I mean, there are only a handful of problems that be filmed, so why come up with anything new? Too much work...duh.

Anyway, to prove my unquestionable point, let's do a brief recap, shall we, of the various daddy issues you'll see (brought to you specially by by Mr. Walt Disney himself).

1. Dead daddy
Ok, I can kind of (no, not relate...my dad's alive and kicking) understand why this daddy issue could screw up a character's life so much.

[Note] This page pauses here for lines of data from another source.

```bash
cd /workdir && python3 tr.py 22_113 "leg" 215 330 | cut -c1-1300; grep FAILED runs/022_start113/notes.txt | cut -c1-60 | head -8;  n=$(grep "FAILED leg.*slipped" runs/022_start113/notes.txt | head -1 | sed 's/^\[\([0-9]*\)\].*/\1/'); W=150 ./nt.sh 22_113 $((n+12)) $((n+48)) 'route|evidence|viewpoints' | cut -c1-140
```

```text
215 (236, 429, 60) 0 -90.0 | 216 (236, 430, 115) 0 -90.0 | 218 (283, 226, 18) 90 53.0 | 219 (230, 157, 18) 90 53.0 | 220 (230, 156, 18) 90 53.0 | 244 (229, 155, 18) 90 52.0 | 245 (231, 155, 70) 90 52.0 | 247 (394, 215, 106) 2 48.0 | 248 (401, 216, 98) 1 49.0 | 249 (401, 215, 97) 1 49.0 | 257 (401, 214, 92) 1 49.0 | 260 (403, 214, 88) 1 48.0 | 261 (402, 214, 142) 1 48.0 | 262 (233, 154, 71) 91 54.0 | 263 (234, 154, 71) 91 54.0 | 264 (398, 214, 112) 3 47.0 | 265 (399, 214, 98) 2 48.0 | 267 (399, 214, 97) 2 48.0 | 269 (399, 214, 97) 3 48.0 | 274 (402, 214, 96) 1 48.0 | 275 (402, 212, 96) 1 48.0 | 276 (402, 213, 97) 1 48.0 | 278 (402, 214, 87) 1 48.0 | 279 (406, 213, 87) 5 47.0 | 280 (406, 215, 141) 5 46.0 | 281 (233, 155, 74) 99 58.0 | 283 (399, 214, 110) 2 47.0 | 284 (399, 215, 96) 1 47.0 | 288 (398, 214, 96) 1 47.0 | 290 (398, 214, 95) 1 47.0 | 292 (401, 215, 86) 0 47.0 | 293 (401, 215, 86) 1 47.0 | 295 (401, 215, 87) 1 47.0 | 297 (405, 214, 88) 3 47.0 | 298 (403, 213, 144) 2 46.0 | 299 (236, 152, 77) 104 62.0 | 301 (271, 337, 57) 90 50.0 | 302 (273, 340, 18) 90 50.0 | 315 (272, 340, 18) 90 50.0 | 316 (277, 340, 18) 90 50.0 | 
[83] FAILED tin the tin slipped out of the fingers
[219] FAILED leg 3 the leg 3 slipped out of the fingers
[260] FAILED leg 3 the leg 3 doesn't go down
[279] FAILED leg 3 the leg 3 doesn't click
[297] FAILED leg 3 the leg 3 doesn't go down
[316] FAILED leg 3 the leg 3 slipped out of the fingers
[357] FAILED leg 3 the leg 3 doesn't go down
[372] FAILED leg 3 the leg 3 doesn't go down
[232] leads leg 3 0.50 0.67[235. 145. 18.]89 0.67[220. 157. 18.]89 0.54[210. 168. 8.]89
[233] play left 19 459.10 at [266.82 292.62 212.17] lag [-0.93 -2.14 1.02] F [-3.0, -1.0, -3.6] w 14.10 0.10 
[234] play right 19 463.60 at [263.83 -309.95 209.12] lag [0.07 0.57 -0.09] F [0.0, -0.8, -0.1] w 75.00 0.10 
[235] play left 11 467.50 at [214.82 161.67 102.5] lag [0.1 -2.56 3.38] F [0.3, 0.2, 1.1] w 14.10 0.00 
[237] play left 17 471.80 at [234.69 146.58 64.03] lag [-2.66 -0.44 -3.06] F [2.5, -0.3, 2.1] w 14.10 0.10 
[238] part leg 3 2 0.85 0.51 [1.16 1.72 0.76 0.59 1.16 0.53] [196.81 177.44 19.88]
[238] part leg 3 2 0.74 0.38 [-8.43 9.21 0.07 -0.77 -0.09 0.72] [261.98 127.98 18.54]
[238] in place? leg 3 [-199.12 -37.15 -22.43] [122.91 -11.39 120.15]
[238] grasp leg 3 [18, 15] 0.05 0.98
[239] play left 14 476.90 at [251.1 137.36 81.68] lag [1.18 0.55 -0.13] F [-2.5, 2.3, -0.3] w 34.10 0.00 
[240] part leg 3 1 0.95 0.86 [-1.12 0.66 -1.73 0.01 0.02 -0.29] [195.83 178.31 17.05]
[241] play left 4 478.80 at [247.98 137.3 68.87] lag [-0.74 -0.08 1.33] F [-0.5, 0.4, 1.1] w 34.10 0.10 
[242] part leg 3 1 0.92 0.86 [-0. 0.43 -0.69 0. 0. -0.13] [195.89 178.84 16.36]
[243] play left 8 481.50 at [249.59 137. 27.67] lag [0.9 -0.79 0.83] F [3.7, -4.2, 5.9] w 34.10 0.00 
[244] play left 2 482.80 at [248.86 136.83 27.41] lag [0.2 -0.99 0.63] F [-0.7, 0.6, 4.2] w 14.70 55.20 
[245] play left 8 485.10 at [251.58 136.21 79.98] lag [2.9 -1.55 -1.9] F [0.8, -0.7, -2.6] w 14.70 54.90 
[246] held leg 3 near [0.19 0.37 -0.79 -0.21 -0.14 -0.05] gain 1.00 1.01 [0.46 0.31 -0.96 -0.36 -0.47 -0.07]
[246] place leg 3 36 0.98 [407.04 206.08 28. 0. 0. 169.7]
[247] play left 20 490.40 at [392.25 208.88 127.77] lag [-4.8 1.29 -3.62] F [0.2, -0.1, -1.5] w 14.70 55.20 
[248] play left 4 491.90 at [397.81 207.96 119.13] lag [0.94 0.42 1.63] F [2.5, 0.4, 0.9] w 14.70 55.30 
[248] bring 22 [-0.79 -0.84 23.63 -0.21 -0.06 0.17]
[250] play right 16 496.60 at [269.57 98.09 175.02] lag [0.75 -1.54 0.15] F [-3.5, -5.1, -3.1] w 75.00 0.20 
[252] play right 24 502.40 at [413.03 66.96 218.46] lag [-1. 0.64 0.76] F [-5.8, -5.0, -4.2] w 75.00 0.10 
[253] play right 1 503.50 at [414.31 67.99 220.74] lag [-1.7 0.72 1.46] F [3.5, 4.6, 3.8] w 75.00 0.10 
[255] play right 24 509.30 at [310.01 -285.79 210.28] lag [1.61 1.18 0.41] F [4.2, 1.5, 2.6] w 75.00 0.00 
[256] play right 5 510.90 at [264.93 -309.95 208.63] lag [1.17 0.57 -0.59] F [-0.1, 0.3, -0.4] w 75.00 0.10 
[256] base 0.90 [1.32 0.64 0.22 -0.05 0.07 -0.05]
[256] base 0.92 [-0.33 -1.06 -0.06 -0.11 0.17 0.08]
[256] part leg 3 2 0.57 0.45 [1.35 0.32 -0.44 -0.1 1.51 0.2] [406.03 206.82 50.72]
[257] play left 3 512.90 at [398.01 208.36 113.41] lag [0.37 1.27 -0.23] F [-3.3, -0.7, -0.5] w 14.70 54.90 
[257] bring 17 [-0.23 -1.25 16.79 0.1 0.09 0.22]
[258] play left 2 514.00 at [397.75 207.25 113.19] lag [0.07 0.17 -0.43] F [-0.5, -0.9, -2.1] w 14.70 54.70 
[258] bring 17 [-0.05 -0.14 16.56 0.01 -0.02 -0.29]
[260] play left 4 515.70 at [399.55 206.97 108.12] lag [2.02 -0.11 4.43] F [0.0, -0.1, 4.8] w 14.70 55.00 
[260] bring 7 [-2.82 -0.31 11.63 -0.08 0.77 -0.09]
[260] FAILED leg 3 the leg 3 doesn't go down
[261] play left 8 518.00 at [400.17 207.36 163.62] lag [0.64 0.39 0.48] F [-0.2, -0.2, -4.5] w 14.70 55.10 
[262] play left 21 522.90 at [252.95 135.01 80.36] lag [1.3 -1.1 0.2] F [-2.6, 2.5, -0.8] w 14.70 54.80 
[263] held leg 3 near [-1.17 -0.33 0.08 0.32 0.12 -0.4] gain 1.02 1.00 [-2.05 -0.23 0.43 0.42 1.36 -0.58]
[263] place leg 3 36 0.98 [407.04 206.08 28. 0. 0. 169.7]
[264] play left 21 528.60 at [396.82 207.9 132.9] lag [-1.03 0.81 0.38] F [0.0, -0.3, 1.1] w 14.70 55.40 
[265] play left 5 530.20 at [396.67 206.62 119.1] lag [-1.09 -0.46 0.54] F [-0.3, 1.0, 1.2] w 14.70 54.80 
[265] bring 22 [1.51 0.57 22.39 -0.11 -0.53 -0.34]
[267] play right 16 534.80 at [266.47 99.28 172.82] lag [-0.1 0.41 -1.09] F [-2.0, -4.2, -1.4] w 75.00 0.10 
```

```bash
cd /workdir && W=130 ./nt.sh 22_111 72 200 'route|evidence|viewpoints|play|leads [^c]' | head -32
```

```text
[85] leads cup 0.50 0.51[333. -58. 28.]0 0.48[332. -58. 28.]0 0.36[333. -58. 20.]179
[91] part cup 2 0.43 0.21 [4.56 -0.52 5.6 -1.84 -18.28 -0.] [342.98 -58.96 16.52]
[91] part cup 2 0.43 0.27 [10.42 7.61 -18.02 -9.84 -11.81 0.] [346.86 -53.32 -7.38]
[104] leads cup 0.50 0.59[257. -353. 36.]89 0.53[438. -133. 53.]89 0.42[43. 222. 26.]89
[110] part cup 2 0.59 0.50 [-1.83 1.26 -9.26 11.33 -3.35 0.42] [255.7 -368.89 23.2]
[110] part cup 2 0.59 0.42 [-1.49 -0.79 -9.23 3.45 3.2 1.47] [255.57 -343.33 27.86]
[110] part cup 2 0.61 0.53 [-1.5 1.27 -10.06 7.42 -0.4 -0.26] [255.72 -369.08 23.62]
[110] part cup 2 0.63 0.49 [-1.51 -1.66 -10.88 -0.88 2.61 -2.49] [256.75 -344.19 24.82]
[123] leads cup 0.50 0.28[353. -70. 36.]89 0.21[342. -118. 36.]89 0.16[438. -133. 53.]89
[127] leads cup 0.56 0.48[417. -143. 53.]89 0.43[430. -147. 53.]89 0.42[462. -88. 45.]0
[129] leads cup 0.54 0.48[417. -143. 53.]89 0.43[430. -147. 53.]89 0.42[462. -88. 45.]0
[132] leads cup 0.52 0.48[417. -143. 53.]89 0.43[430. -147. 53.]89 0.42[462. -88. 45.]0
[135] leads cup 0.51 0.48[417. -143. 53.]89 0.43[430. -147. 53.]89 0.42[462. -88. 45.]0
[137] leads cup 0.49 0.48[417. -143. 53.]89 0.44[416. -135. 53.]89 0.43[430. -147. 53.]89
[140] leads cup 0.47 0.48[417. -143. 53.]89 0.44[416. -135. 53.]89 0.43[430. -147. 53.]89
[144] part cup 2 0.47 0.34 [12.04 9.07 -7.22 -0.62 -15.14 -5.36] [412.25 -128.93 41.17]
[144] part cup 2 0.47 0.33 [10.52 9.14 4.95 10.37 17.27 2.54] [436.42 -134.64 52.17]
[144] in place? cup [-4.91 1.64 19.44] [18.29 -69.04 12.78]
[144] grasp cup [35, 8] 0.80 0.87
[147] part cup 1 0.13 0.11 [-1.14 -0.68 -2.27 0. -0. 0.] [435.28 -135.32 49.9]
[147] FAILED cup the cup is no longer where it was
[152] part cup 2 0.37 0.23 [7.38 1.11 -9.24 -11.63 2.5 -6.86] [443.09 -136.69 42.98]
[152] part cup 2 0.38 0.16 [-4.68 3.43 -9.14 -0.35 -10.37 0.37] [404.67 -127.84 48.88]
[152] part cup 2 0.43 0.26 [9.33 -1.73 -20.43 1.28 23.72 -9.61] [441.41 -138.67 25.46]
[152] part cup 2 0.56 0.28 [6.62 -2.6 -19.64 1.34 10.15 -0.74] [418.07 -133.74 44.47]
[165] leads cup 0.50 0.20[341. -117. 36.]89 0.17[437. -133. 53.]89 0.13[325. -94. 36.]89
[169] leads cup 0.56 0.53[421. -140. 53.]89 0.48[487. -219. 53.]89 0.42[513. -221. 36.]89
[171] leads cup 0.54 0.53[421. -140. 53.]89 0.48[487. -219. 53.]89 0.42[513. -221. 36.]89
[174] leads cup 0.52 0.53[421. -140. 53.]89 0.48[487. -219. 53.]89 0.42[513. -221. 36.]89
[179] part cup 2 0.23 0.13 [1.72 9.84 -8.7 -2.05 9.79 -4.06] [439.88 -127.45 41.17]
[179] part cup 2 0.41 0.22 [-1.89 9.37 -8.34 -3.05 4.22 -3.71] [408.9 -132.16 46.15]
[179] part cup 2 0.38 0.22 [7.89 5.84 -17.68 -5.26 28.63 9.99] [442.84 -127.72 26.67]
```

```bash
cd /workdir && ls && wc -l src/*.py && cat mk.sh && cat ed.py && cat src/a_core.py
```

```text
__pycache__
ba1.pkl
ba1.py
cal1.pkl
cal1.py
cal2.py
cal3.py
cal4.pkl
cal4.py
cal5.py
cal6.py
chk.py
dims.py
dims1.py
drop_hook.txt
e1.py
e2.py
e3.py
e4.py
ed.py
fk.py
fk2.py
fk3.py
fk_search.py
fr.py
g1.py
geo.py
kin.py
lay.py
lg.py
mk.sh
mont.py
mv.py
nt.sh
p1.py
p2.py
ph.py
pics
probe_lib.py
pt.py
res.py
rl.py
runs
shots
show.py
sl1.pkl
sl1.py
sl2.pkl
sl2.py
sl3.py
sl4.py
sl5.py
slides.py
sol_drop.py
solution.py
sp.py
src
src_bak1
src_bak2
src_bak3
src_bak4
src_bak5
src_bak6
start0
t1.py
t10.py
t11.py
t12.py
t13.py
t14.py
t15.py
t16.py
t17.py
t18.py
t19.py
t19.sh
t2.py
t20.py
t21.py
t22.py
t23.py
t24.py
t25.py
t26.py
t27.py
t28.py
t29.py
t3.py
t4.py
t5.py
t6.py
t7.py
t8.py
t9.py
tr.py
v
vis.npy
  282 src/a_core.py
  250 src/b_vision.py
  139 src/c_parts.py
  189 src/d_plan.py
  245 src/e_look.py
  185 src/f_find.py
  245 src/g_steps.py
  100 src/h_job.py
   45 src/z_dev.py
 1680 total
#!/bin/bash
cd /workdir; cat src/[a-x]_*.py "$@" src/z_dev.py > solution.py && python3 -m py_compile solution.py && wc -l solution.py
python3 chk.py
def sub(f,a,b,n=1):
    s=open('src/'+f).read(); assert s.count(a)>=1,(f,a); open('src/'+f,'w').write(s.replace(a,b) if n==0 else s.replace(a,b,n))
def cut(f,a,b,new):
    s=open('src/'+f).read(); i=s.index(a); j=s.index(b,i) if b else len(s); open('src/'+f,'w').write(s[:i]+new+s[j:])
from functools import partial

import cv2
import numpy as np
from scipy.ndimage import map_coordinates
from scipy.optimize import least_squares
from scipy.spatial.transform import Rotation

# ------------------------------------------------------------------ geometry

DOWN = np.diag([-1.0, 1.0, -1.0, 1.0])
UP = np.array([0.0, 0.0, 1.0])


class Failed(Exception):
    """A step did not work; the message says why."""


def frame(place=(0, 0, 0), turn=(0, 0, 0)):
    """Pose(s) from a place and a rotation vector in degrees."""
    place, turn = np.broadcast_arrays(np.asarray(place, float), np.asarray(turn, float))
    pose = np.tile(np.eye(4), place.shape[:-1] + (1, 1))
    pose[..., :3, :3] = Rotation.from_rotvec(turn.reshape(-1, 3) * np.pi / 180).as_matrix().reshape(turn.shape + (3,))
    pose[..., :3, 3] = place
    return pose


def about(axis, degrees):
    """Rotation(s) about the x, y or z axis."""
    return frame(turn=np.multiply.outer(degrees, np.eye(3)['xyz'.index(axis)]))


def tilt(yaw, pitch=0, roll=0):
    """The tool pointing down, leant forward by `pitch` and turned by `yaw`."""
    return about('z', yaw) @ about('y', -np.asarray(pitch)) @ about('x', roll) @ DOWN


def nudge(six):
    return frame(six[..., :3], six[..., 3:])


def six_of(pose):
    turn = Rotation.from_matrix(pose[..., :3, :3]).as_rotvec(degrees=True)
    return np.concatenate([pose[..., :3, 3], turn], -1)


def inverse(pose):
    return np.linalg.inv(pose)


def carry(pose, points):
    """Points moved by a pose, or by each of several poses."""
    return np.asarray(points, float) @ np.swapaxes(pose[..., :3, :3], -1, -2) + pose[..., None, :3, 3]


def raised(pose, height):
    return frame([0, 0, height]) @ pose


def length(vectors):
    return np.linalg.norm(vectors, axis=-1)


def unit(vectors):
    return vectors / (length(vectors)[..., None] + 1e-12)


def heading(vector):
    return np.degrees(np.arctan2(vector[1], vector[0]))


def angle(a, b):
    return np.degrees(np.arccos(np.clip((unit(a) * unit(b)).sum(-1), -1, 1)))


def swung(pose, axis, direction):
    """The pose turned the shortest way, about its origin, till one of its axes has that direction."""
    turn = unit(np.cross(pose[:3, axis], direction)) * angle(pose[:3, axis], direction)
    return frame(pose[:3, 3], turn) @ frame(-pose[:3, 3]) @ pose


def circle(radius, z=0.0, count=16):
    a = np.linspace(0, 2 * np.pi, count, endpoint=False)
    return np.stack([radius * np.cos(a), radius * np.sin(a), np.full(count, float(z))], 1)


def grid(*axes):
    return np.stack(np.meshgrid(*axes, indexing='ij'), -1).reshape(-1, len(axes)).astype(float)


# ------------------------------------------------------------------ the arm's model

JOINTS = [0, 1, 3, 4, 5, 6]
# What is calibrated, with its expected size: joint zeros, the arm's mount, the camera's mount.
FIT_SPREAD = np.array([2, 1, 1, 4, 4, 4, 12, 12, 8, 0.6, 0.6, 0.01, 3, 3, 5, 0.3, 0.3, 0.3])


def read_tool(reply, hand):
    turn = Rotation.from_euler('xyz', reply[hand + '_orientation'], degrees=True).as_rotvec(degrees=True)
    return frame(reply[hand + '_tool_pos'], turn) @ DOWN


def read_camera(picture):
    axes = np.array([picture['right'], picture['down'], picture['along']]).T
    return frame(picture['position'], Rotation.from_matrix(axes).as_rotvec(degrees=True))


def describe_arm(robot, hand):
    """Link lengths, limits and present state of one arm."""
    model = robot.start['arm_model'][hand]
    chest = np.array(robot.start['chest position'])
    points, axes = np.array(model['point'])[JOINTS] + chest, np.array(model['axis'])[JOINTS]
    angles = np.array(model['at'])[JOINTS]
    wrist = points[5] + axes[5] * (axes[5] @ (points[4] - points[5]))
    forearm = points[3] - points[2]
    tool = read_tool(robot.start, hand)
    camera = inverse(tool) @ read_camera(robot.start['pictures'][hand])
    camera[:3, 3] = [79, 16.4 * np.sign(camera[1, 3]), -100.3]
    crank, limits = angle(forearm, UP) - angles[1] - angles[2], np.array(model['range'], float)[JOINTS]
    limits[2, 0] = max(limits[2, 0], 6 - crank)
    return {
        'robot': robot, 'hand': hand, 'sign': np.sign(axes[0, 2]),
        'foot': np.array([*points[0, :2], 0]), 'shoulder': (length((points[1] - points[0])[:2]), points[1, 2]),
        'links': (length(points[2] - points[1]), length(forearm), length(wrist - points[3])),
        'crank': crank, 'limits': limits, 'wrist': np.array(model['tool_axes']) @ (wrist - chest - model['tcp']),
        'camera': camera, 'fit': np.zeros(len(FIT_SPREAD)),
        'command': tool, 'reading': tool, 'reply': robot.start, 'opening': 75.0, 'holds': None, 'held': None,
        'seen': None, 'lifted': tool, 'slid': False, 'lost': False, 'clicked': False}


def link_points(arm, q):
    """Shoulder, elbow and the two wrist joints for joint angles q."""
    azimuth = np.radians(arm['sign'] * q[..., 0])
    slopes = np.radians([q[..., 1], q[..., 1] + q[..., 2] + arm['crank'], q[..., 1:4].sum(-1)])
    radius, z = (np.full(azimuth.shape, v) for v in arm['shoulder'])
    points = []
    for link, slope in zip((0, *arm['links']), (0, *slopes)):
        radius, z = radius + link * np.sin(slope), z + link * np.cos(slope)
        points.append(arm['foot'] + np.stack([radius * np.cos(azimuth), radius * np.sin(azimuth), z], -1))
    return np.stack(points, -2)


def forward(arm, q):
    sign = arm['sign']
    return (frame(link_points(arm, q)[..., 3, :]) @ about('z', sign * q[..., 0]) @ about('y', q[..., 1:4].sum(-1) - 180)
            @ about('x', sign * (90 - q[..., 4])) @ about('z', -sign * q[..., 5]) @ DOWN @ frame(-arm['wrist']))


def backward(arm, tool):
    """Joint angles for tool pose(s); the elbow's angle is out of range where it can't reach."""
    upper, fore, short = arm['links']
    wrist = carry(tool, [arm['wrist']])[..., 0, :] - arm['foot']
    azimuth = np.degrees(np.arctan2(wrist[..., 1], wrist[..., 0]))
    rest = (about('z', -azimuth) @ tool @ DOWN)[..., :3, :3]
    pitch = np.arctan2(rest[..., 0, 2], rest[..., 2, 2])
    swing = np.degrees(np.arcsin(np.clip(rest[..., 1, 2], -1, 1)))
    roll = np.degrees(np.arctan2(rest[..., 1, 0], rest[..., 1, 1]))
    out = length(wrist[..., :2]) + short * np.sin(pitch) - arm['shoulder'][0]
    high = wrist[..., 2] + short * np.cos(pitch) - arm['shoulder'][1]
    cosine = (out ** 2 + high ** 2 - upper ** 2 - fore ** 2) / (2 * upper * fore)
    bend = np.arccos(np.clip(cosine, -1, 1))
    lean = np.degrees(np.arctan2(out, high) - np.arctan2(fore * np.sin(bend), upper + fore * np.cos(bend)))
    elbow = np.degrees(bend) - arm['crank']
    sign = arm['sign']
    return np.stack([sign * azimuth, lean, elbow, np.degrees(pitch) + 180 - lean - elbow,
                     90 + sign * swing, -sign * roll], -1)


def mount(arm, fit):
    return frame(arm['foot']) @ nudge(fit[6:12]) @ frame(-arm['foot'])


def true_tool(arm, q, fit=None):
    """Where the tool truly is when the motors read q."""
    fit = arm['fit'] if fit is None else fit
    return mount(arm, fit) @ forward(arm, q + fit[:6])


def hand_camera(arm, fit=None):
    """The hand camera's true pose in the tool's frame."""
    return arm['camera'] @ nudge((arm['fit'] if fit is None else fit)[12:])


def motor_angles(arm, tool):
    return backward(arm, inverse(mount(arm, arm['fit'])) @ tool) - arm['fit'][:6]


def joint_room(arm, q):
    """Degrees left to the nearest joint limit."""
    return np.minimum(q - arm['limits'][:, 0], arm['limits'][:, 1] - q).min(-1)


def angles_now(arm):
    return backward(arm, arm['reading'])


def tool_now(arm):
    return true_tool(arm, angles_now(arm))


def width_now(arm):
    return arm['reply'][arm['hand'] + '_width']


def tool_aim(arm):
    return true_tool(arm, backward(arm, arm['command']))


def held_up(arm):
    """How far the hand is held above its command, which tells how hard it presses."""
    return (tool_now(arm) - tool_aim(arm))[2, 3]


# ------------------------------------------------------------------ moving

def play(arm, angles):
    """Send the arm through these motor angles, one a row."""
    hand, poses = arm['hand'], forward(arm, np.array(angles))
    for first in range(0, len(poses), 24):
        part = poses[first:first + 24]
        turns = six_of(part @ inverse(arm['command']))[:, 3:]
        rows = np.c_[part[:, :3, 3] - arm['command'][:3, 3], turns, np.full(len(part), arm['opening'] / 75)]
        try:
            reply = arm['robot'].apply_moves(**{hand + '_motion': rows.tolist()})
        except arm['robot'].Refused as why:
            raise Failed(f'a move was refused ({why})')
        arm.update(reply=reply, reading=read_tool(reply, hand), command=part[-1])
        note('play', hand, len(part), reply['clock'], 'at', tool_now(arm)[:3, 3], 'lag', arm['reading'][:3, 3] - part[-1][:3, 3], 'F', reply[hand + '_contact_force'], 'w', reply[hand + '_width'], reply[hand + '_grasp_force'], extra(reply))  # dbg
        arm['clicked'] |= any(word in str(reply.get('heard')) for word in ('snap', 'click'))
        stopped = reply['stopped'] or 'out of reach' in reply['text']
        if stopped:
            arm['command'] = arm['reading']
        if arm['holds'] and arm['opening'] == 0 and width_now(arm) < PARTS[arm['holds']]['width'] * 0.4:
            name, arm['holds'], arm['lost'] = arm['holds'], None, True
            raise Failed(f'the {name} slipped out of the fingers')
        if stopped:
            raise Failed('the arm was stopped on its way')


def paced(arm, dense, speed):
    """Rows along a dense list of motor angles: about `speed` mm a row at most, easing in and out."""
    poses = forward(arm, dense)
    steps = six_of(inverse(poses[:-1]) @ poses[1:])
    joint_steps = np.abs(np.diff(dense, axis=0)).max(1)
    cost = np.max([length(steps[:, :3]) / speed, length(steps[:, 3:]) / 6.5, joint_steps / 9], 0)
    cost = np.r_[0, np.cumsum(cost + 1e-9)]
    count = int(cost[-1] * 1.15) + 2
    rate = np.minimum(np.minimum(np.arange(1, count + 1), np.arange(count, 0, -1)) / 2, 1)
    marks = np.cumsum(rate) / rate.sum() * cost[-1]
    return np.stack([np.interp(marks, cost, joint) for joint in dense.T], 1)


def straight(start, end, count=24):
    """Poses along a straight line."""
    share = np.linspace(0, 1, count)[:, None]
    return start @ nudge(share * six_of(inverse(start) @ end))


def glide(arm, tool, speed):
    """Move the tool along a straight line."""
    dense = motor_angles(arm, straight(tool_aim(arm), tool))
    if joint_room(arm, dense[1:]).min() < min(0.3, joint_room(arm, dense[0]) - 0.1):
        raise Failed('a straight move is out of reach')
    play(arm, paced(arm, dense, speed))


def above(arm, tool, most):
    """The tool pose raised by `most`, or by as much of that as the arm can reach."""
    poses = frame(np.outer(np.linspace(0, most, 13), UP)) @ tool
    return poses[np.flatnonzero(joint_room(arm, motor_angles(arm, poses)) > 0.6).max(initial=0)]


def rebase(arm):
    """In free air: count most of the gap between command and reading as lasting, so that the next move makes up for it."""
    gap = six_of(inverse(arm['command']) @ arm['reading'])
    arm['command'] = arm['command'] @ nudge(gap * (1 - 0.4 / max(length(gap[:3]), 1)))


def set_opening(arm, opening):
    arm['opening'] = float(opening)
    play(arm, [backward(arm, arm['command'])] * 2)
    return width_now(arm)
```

I mean, look at the evidence:
        Simba - blames himself for his father's death, runs away, and lives with two bug-eating shut-ins
        Cinderella - no daddy love...becomes obedient pacifist, victimized by horrible step-relatives
        Alice - she's just weird...her dad's death only promoted her trippy imagination
        Snow White - father's death leaves protagonist defenseless to cruel treatment by psycho step-mom
        Tarzan - c'mon...both parents die and, as a result he becomes a complete animal...pun intended
        Tianna - all work and no play makes her dull...seriously, is that all she remembers about her dad?

2. Deadbeat daddy
Again, I cannot relate, but when a Disney character's dad is out of the picture...well, let's just say there are gonna be some issues...
        Hercules - Zeus? Really? Oh yeah, wait until the kid is old enough to realize he's different before coming out of the "heavenly closet"
        Dumbo - We NEVER see his dad...he had to inherit those freakishly large ears from one parent (you think he would have been around to support his ostracized kid)
        Quasimodo - lives in a bell-tower, hideously deformed...obviously it's cause he didn't have a good father-figure in his life (Frollo...yeah right)
        Andy - plays with toys that are alive, too stupid to ever figure it out...if only his dad had been there
        Bambi - mother dies, he's scarred for life (emotionally), and his dad is the mysterious buck in the background...that's good parenting.

3. "Dumb" daddy
Not to say that all of these characters are right, or that they all think that their own fathers are dumb, but sometimes they sure act like they think their fathers have the IQ of a pickle (not to insult pickles). 
        Pocahontas - Disobeys racist father for love...both are wrong, but what happened to obeying one's parents? She could have married Kocoum and had quite little Indian babies...oh well.
        Ariel - Disobeys father for love/adventure...obviously he has no idea what he's talking about. Oh, what's that? He couldn't hear you over the sound of himself being turned into a sea-weed like slave of an evil sea witch...selfish, soulless red-headed devil girl.
        Belle - Father was actually dumb (I mean, you don't take another man's chair...)
        Jasmine - Father was actually dumb, but that doesn't mean you have to run off with the first lying hobo-thief who saves you from being carted off to prison (who knew that you actually needed money to buy stuff...)
        Mulan - Thinks father is dumb...obviously he should have been put into a home cause he was practically ancient. Ain't no way daddy's going to war...I know! Let's cross-dress instead...
        Wendy - Let's face it...everyone hates Mr. Darling...jealous of a dog? C'mon...maybe she wouldn't have flown away if someone hadn't stated the obvious (that's right, you grow up Wendy...)

Yeah, Disney is original. They are SO original that daddy issues run rampant in many of their films. Now, I will admit, there is some variety to the daddy problems (I mean, they do present 3 entirely distinct ideas...). But, aside from the sarcasm and critique, I don't think these flaws in parental character portrayals should prevent one (young or old) from enjoying the magical experience that is "the Disney movie." In fact, you should go watch one right now. Do it, I'm serious. Go on, what are you still doing here? Just because it's predictable, doesn't mean old (dead) Walt's life work should be considered overrated.